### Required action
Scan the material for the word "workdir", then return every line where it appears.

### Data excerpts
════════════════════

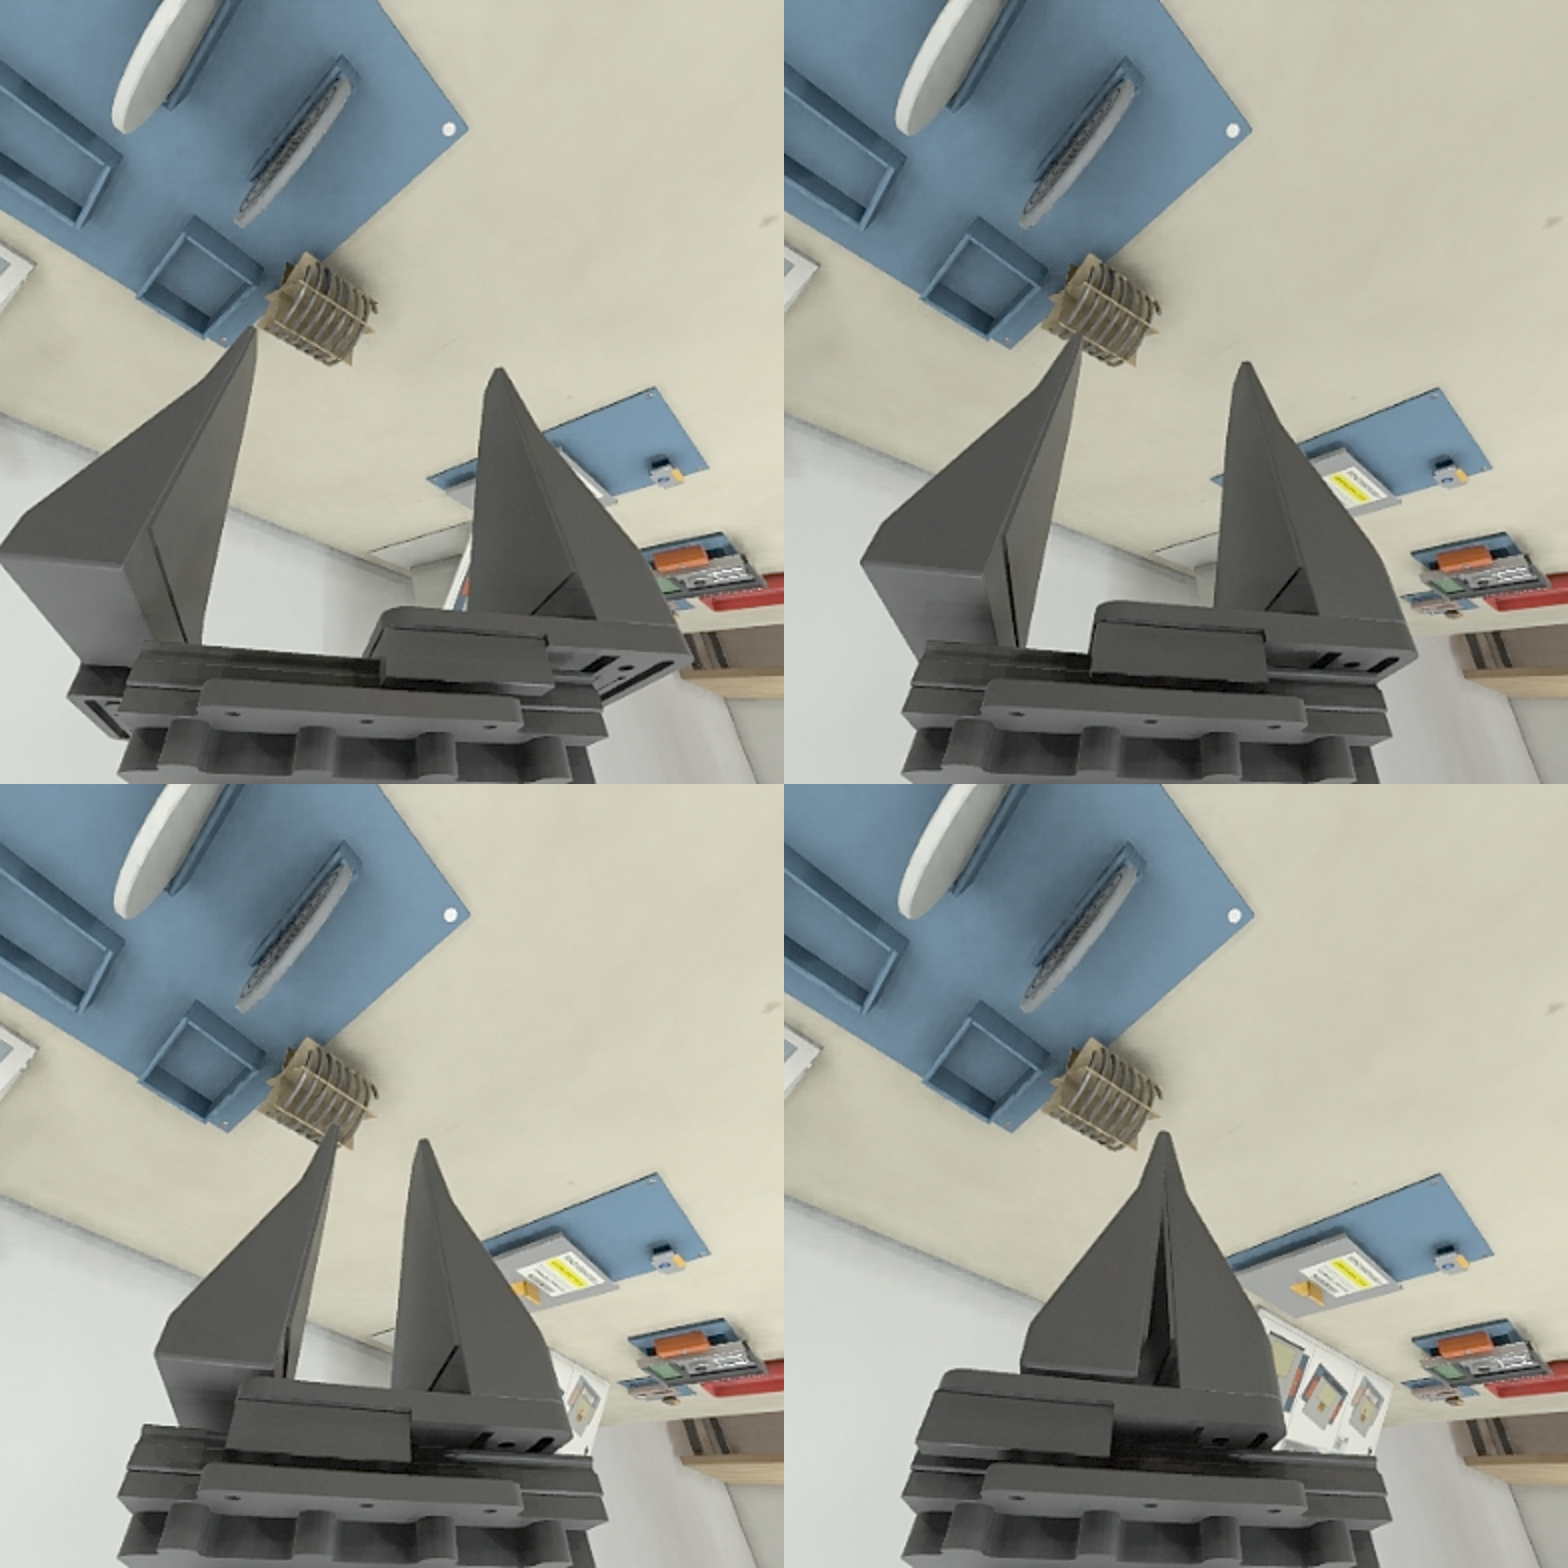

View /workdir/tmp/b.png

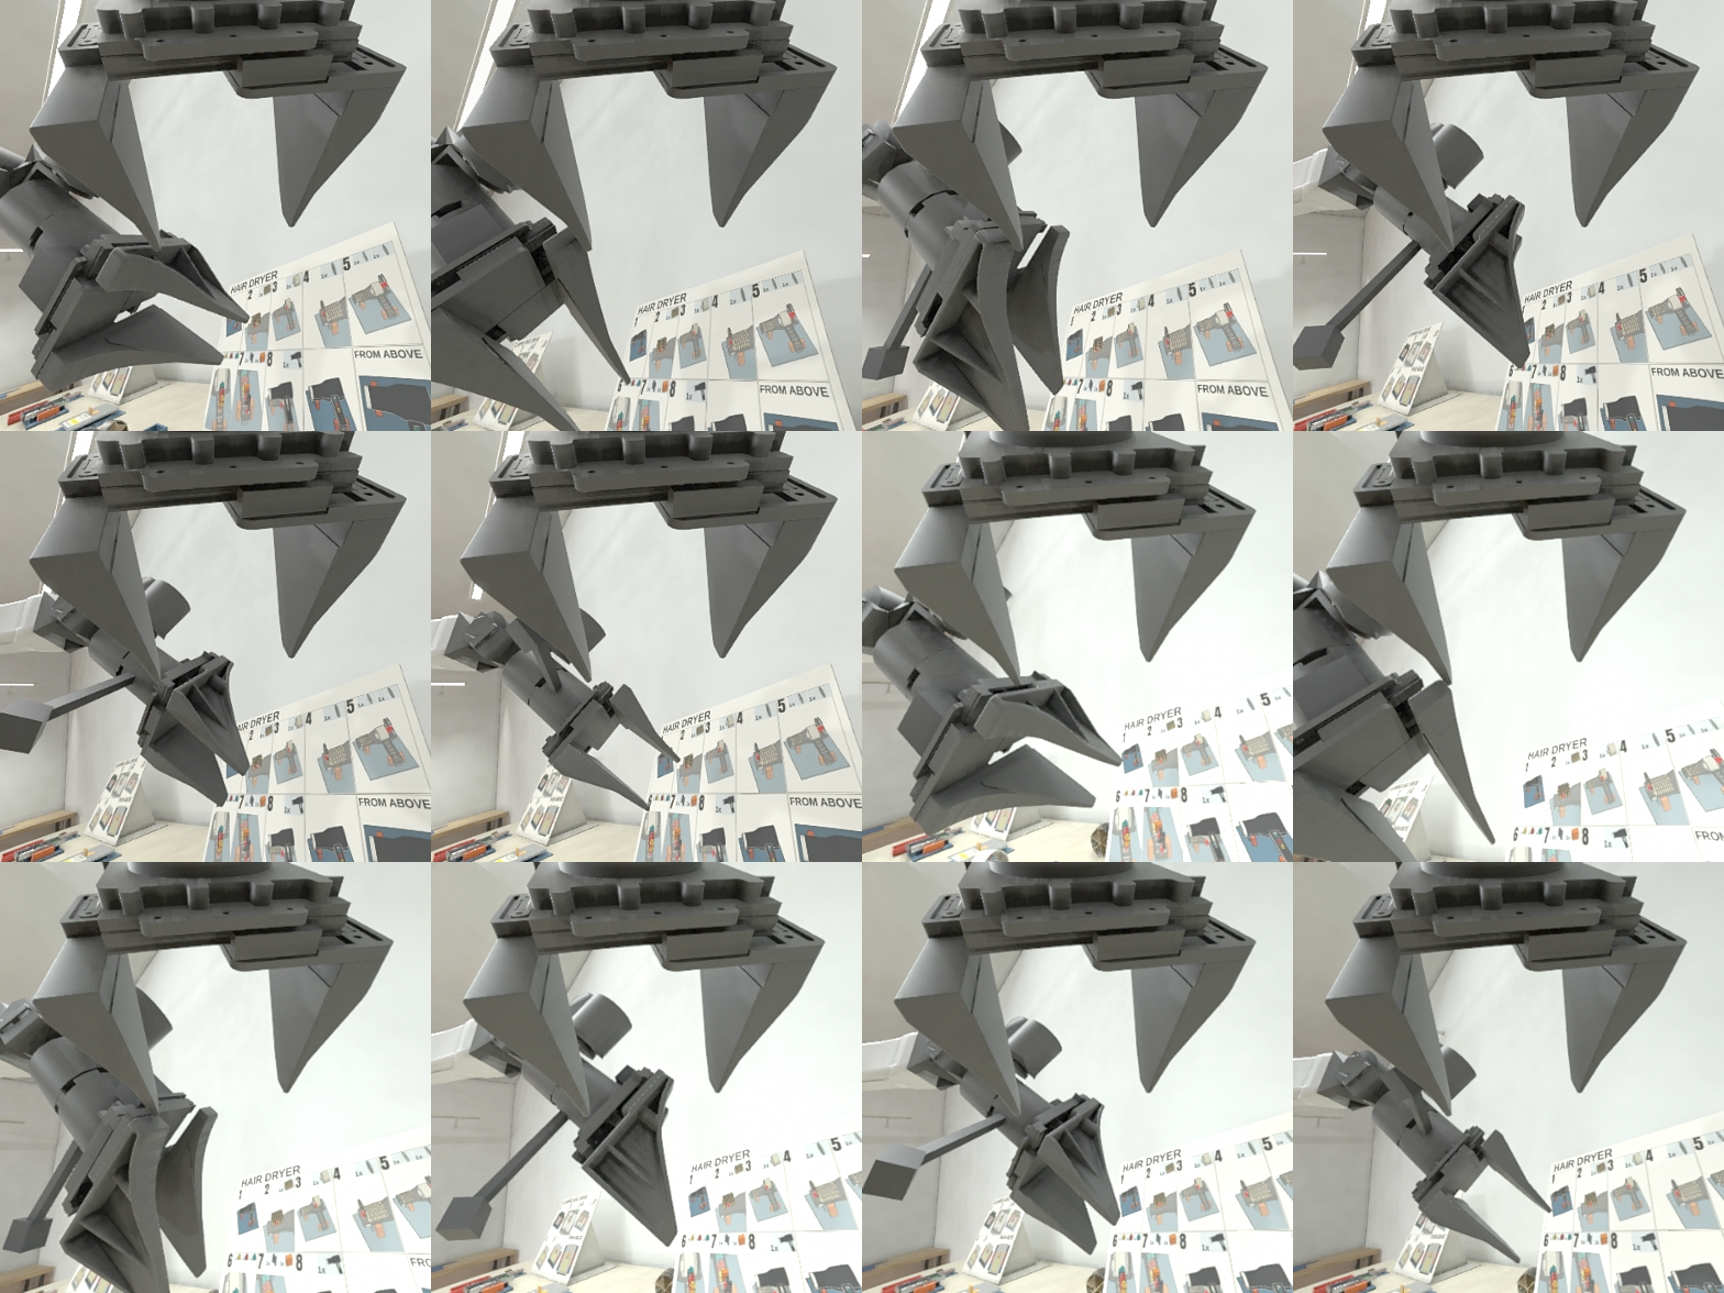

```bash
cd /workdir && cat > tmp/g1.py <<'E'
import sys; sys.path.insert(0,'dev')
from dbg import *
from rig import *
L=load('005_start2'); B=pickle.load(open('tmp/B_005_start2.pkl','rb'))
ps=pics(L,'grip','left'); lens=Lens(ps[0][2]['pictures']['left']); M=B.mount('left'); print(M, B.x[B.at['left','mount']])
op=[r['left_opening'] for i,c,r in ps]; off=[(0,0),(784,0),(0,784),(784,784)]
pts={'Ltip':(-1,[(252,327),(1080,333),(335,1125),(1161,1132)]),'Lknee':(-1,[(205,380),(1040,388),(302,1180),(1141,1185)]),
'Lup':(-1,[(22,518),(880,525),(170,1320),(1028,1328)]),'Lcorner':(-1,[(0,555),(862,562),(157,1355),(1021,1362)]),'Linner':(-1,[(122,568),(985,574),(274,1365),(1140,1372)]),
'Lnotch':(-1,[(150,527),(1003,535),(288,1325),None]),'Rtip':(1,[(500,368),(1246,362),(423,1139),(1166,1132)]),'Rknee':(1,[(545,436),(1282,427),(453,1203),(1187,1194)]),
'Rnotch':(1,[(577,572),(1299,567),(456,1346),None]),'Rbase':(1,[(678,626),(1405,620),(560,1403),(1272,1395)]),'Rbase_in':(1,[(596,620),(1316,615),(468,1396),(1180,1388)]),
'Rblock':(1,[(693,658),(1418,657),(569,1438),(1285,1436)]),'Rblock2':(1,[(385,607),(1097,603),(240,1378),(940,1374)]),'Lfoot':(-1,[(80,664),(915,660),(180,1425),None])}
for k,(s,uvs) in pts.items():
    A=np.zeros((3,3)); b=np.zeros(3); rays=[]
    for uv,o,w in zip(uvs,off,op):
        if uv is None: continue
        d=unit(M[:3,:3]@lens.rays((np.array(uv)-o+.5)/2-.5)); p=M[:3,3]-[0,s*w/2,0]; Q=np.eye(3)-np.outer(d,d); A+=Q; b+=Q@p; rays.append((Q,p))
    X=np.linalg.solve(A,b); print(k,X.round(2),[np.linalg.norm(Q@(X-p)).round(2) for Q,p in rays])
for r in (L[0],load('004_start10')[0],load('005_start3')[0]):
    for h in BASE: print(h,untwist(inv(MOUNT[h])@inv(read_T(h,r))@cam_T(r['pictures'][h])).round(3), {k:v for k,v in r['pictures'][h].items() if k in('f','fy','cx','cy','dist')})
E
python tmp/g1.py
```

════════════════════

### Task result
View /workdir/tmp/b.png
cd /workdir && cat > tmp/g1.py <<'E'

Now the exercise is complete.